Song by Zulema
- A-side: "Change"
- B-side: "Hanging on to a Memory"
- Released: 1978
- Length: 3:25
- Label: LeJoint 5N-34001
- Composer: Z. Cusseaux
- Lyricist: Z-licious
- Producers: Zulema Cusseaux and Van McCoy

Zulema singles chronology
| "Hungry For Your Love" (1976) | "Change" (1978) | "I'm Not Dreaming" (1978) |

= Change (Zulema song) =

Change was a hit for singer Zulema in 1978. It was her first single for the LeJoint record label.

==Background==
The track was co-produced by Zulema and Van McCoy. It was distributed by London Records. It appears on her Z-Licious album, released on Le Joint LEJ17000 in 1978.

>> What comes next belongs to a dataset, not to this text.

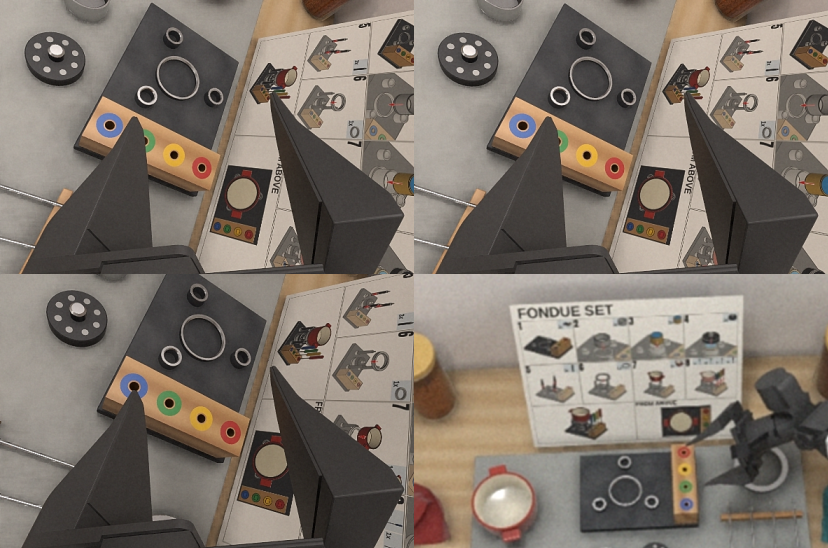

An advertisement appeared on the front page of the September 23, 1978 issue of Billboard announcing that her debut album for the LeJoint label, Z-Licious was in the process of being made. In the Top Single Picks, it was a recommended disco track in the same issue. In Barry Lederer's Disco Mix section of the September 30 issue, it was stated that the record would be put out on a 12" release for disco play.

The album was reviewed in the October 7 issue of Billboard. It was given a good review which mentioned that McCoy played keyboards on the album. The picks were, "Change," "I'm Not Dreaming," and "Hanging On To A Memory". Barry Lederer of Billboards Disco Mix said that the issuing of the record on a 12" was due to the positive reaction it had been causing at the discos.

The 12" release came out on London 3012. The 12" version was a Richie Rivera mix which boosted the tones and tripled the tambourine. This mix differed from the album version with an addition of Zulema on clavinet and an extended drum part.

==Airplay==
It was a Hit Bound prediction by Matthew Clenott of WKTU in New York and Freddie James of WLYT in Cleveland. For the week of November 18, Cosmo Wyatt in Boston had it as a "Can't miss".

==Chart==
It entered the Billboard Hot Soul Singles chart at 89 on the week of October 28. It also entered the Cash Box Top 100 R&B chart on that date at #90. It peaked at no. 53 at week six, spending a total of nine weeks in the Cash Box Top 100 R&B chart. At week seven on December 9, it peaked at no. 46 on the Billboard Hot Soul Singles chart. It spent a total of eight weeks in the chart.

On November 4, the record made its appearance in Billboard's Disco Action Seattle / Washington (previously called Seattle / Portland) chart at no. 5. On December 2, the chart had reverted to Seattle Portland at it was at no. 10. It exited the chart at no. 12 on December 16.

It also spent one week on Billboards National Disco Action Top 40 at no. 37. on January 6, 1979.